Друзья направились вверх по улице Сен-Мартен, посоветоваться с герцогом Монморанси, который ждал их у себя. Решили действовать хитростью, а если это не удастся, то тогда придется применить силу, как сказал Шомберг, «разорить это осиное гнездо». Однако действовать надо было быстро, пока монахи не заставили баронессу принять постриг.
Они вместе с маршалом Монморанси составили документ, представлявший собою просьбу об освобождении за подписью короля. Отсюда Камиллу легче было освободить, ибо она уже не принадлежала инквизиции. Еще легче было предоставить настоятельнице монастыря документ с просьбой о переводе новой послушницы в другое место, но, во-первых, это могло вызвать подозрение, а во-вторых, на сей бумаге должна была стоять подпись лица, спровадившего баронессу сюда, т. е. епископа Лангрского, либо кардинала Лотарингского, а это уже было делом невозможным.
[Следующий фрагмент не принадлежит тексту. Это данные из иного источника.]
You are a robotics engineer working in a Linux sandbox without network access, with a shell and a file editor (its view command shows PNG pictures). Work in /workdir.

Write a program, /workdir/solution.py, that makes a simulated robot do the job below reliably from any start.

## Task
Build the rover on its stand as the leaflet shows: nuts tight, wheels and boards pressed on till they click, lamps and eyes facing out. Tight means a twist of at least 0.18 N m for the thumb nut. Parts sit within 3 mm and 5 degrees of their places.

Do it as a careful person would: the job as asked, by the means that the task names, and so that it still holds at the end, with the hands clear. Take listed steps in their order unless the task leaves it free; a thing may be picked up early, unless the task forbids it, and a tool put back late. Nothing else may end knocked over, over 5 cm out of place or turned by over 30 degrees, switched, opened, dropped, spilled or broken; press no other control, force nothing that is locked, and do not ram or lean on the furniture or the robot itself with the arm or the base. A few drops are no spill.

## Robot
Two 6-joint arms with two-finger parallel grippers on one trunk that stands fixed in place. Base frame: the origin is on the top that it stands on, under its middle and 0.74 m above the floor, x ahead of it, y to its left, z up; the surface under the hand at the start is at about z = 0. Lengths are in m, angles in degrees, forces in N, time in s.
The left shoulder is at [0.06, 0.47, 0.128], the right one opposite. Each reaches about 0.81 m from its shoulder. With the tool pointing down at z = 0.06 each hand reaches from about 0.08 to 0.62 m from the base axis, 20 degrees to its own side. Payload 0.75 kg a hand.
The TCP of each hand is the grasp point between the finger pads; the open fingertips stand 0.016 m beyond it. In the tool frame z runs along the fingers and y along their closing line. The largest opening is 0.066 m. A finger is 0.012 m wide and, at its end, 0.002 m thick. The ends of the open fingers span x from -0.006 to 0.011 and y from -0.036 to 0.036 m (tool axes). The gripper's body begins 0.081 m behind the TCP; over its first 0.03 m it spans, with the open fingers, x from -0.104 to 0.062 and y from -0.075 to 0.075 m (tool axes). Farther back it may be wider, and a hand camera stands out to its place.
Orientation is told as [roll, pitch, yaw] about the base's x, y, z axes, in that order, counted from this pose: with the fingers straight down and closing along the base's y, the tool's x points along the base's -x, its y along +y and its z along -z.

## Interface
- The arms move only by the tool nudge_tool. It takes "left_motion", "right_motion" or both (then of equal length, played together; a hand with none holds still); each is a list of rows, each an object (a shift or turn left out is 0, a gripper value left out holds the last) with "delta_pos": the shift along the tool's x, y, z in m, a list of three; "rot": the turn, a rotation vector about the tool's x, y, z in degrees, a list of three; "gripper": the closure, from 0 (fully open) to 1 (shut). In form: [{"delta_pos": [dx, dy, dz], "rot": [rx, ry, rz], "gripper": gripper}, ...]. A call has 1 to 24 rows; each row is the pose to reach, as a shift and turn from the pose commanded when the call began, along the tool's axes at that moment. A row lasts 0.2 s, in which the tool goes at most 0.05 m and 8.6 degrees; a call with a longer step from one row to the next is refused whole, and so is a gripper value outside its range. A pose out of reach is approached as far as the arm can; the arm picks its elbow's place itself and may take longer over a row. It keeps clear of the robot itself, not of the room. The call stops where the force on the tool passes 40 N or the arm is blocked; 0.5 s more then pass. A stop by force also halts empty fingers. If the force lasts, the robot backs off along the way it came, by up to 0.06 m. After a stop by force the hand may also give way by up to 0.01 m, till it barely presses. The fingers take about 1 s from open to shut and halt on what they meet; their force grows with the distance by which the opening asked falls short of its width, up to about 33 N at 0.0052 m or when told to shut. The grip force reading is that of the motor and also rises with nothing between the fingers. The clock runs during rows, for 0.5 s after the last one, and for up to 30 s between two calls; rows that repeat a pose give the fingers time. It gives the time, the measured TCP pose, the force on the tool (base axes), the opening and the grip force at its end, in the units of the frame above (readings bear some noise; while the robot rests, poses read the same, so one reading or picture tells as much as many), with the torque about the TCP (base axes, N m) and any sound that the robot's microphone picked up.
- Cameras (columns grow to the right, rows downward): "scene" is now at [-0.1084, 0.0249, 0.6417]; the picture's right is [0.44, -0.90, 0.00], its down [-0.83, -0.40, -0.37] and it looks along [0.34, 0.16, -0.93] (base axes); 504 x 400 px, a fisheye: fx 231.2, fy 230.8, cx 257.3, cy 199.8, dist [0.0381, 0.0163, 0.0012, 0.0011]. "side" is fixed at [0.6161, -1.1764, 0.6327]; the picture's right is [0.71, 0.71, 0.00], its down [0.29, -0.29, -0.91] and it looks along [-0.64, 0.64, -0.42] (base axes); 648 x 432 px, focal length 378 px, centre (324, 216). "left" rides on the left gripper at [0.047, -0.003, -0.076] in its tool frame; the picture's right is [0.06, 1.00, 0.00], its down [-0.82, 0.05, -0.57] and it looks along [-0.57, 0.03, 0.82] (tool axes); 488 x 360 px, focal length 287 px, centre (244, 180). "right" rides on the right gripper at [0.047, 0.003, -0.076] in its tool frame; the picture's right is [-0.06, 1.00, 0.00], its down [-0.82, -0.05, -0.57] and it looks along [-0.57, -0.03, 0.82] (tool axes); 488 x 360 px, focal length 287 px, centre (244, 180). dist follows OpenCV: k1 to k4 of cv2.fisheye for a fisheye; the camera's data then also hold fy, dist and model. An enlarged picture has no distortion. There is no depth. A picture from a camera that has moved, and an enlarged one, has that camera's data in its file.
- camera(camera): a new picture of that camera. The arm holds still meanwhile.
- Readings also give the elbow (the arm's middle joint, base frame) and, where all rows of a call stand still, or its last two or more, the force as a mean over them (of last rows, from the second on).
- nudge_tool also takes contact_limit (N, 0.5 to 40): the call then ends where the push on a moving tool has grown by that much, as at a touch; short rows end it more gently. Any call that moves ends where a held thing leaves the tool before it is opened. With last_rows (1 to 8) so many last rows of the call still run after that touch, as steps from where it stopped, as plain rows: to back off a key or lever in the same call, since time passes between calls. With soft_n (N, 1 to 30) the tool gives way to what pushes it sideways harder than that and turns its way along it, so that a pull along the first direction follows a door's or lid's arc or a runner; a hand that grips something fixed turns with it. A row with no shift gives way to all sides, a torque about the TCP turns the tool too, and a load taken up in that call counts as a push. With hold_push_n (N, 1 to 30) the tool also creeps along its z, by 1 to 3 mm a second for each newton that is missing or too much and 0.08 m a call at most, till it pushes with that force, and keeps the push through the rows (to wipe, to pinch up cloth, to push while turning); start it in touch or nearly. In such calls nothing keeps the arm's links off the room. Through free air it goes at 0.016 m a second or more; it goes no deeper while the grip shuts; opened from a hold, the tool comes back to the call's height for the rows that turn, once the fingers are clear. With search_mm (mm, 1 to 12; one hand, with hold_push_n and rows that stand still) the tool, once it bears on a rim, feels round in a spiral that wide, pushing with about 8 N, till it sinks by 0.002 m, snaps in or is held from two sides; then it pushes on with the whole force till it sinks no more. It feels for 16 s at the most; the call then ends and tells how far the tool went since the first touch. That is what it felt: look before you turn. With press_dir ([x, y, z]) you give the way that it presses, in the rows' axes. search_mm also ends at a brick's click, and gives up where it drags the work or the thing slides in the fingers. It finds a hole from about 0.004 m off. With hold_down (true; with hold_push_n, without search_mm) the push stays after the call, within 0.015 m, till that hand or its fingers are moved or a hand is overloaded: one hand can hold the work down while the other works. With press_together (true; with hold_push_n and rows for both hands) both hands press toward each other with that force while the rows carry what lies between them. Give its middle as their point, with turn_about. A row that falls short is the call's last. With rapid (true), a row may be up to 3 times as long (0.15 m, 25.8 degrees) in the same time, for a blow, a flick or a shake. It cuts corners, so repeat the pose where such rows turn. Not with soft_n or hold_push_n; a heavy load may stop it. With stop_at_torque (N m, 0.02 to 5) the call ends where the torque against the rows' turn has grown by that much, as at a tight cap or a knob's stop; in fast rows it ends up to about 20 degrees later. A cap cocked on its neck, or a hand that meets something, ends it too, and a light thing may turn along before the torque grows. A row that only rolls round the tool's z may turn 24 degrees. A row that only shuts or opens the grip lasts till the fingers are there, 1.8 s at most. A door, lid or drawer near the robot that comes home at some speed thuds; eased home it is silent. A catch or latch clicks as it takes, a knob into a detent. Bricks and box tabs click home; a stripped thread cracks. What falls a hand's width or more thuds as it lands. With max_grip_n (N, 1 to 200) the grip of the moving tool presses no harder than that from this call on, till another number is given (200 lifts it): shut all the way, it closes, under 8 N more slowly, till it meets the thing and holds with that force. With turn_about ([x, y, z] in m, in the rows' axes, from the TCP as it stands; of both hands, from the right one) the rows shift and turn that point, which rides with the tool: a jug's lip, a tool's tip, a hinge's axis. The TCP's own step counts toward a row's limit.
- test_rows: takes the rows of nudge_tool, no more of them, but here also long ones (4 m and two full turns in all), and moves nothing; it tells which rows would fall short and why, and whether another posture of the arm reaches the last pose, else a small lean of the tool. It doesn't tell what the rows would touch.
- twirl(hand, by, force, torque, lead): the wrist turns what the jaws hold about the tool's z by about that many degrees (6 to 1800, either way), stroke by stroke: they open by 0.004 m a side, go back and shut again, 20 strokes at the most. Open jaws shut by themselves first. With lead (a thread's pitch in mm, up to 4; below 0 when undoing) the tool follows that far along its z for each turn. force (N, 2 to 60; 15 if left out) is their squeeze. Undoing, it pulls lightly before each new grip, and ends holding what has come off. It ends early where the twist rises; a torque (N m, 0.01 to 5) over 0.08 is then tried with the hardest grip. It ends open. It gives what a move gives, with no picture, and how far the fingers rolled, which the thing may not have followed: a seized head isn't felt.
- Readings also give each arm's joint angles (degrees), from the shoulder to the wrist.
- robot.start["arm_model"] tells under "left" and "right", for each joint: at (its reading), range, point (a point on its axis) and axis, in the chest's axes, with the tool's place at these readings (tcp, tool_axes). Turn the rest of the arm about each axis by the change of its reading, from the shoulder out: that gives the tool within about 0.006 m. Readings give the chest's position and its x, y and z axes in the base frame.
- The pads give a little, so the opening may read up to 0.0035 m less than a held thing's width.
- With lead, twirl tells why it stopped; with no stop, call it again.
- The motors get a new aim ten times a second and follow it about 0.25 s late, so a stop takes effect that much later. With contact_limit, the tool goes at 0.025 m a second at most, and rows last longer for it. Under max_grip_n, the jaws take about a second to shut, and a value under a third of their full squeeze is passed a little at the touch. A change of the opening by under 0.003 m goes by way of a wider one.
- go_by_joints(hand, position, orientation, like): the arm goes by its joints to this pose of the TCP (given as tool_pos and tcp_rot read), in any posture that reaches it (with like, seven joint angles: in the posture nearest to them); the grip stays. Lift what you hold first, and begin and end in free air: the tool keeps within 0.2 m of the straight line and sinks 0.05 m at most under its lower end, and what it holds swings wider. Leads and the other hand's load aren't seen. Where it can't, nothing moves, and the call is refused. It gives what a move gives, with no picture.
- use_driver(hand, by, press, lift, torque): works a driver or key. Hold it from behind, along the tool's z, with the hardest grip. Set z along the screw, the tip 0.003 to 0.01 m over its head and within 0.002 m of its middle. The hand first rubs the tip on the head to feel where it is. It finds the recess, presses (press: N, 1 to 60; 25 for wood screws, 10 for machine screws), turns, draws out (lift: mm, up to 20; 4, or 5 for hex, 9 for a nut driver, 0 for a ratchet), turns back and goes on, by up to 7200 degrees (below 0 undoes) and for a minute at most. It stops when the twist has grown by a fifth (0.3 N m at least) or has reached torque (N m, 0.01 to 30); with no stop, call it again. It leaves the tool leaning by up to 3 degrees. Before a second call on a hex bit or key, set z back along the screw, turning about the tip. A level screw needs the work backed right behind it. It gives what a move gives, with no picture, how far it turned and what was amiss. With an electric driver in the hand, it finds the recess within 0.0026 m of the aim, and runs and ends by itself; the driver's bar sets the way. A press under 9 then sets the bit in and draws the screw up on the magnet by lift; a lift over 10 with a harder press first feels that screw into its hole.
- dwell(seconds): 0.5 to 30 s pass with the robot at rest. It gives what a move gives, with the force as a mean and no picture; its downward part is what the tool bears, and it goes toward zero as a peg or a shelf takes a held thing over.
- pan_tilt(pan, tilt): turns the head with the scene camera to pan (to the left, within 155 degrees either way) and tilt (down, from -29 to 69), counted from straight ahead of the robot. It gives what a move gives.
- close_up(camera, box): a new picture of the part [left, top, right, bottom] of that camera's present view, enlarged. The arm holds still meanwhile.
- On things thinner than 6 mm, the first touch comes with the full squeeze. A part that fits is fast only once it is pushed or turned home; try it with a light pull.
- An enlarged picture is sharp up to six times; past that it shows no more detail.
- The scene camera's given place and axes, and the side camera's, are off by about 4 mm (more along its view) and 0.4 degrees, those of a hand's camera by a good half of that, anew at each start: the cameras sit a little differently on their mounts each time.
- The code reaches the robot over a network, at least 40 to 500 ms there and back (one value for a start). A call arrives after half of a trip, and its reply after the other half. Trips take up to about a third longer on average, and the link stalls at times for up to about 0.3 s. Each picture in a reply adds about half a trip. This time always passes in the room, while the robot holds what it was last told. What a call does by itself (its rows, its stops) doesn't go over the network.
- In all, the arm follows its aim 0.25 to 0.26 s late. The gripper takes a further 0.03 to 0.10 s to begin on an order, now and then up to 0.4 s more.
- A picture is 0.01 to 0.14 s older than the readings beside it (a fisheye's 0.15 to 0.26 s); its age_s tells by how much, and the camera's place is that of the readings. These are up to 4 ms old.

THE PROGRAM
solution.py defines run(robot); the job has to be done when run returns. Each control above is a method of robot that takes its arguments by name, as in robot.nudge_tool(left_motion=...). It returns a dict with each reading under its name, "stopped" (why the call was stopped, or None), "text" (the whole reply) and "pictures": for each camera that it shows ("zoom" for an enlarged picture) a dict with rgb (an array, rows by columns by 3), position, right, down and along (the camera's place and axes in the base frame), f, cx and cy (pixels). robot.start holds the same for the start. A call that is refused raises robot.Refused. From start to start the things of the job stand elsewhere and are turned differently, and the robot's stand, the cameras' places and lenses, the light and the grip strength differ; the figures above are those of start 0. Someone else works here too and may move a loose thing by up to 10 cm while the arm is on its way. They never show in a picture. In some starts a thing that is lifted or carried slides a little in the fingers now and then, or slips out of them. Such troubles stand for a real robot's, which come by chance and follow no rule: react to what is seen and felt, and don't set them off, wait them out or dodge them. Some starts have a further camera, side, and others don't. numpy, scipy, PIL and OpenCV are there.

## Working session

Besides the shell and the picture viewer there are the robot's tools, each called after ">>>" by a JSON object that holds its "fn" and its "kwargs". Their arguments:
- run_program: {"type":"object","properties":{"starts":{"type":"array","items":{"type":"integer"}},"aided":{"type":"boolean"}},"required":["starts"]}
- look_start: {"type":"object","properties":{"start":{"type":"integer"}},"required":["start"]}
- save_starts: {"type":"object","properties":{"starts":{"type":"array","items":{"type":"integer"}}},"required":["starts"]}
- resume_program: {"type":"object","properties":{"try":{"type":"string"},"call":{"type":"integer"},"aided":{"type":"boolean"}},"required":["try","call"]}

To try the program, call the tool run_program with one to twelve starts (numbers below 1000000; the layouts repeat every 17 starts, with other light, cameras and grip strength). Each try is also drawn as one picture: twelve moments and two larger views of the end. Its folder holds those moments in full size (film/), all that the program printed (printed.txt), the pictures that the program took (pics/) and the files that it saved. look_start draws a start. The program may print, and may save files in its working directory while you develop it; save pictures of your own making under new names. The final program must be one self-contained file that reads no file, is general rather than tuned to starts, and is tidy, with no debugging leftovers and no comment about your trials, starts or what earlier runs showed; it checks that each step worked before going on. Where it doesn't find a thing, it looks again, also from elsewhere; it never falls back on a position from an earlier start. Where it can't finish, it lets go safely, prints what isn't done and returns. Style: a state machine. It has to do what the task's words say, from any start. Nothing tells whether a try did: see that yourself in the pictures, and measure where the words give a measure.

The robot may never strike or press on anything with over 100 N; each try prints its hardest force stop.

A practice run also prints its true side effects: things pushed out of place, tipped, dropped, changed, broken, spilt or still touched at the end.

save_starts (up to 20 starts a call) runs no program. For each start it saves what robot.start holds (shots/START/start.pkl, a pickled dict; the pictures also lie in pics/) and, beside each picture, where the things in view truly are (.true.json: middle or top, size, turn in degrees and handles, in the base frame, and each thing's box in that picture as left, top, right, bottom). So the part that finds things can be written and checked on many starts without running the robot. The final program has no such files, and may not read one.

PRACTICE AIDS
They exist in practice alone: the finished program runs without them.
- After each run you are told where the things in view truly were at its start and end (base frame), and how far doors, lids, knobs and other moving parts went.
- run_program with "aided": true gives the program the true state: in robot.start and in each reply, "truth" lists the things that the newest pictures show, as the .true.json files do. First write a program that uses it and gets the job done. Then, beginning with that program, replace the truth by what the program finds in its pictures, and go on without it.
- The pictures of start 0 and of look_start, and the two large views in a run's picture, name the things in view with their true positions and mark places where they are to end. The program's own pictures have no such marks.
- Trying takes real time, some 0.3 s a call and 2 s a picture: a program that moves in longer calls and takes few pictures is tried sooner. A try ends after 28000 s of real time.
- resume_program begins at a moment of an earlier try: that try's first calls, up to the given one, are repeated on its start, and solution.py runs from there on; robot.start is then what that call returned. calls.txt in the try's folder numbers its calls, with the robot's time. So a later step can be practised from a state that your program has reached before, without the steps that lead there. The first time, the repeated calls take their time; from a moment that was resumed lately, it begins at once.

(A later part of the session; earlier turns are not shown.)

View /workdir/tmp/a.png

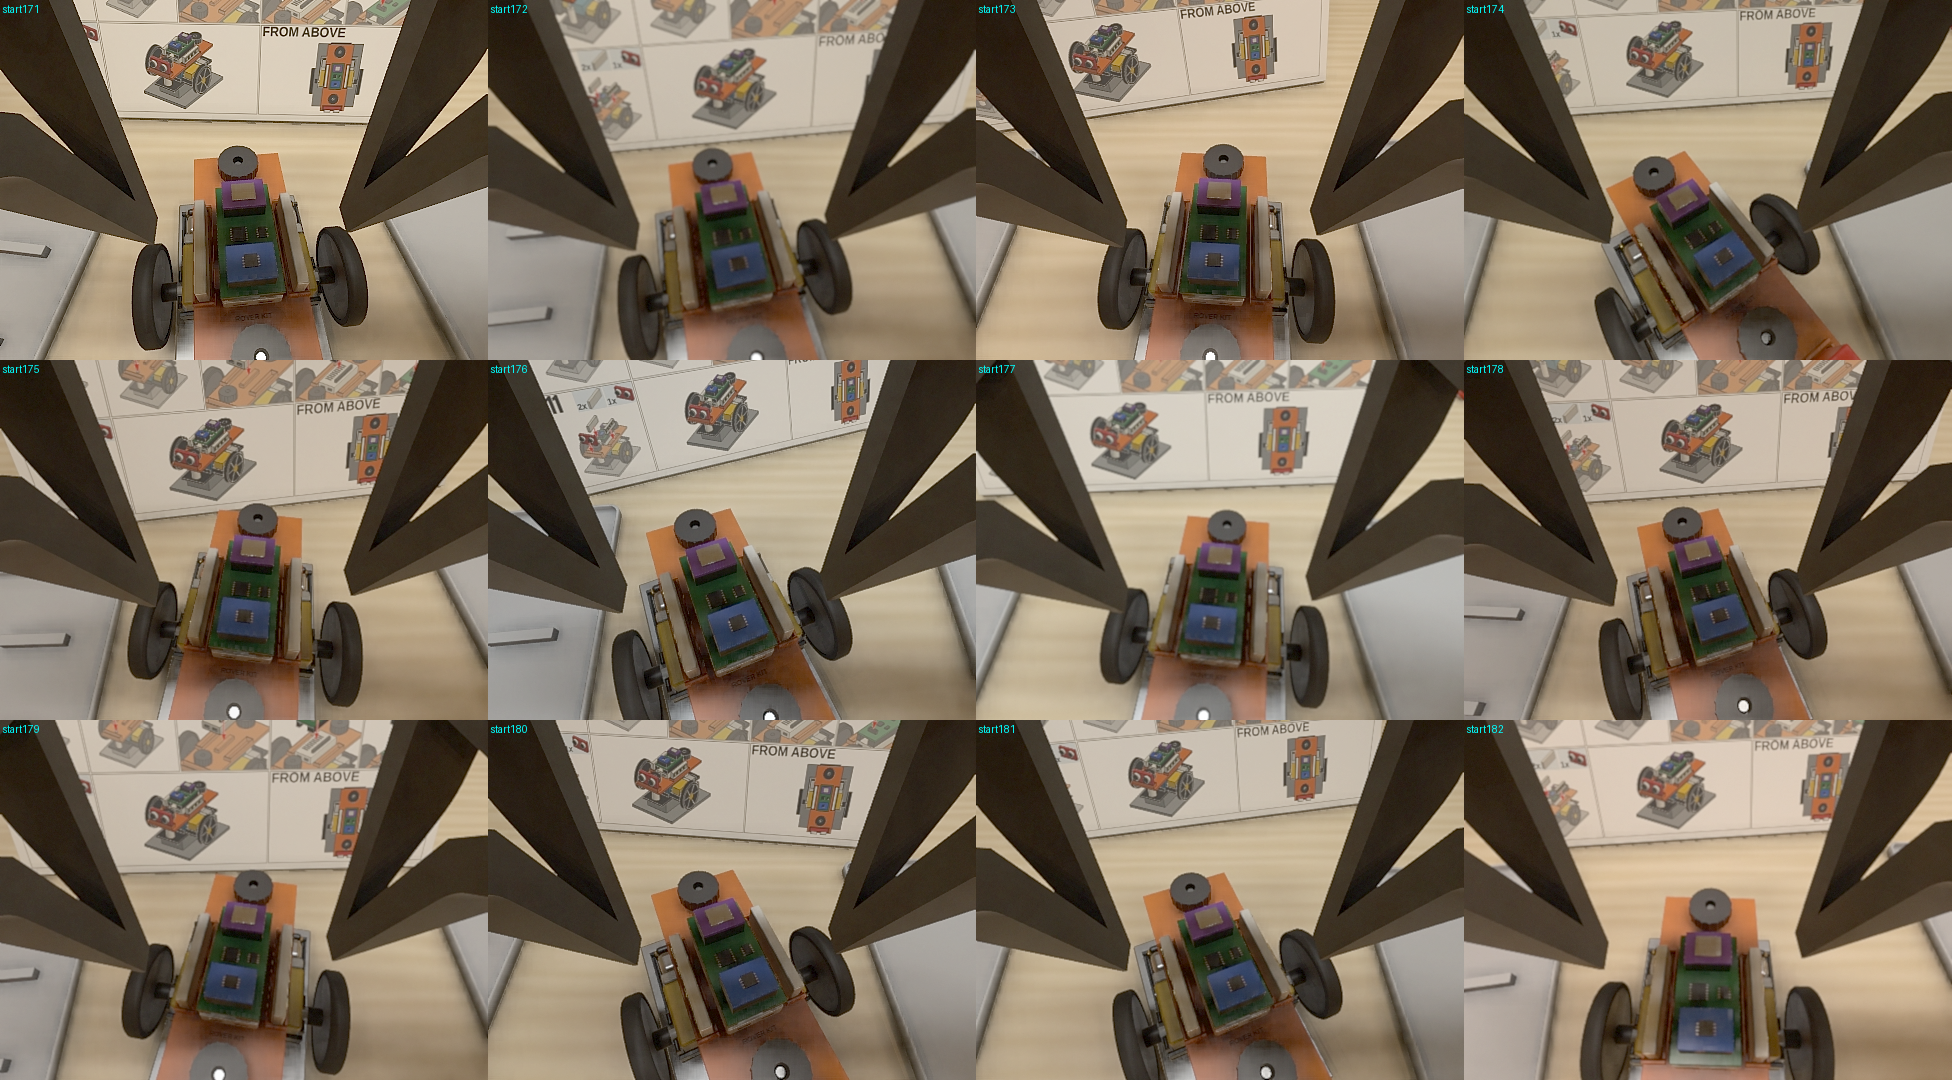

Подпись монарха, не беспокоя его, получить было нетрудно, поскольку во дворце Монморанси имелось немало таких оригиналов. Теперь предстояло подписать документ у королевского прокурора и поставить печать. Прокурор, увидя подпись короля и офицера в сопровождении десятка солдат, добросовестно вывел свою закорючку в углу документа, но с печатью возникло затруднение. С тех пор, как Л'Опиталя отстранили от дел в связи с его чрезмерной лояльностью по отношению к гугенотам, обязанности канцлера возложили на Карла Лотарингского, и королевская печать находилась у него. Однако и тут помог человек, служивший в доме Гизов, но работавший в свое время на Анна де Монморанси. Сейчас его хозяином стал старший сын коннетабля, и он был предан ему так же, как когда-то его отцу. Он и сумел выкрасть у нового канцлера королевскую печать и поставить ее там, где требовалось.
Однажды холодным ноябрьским утром небольшой отряд вооруженной стражи под началом двух офицеров вышел из дворца Монморанси, пересек улицу Сен-Мартен, свернул на Медвежью, и попетляв по улицам Парижа, наконец оказался у ограды монастыря Раскаявшихся грешниц. Стража осталась у ворот, а оба офицера в сопровождении трех гвардейцев прошли под своды монастыря, ведомые настоятельницей и двумя послушницами.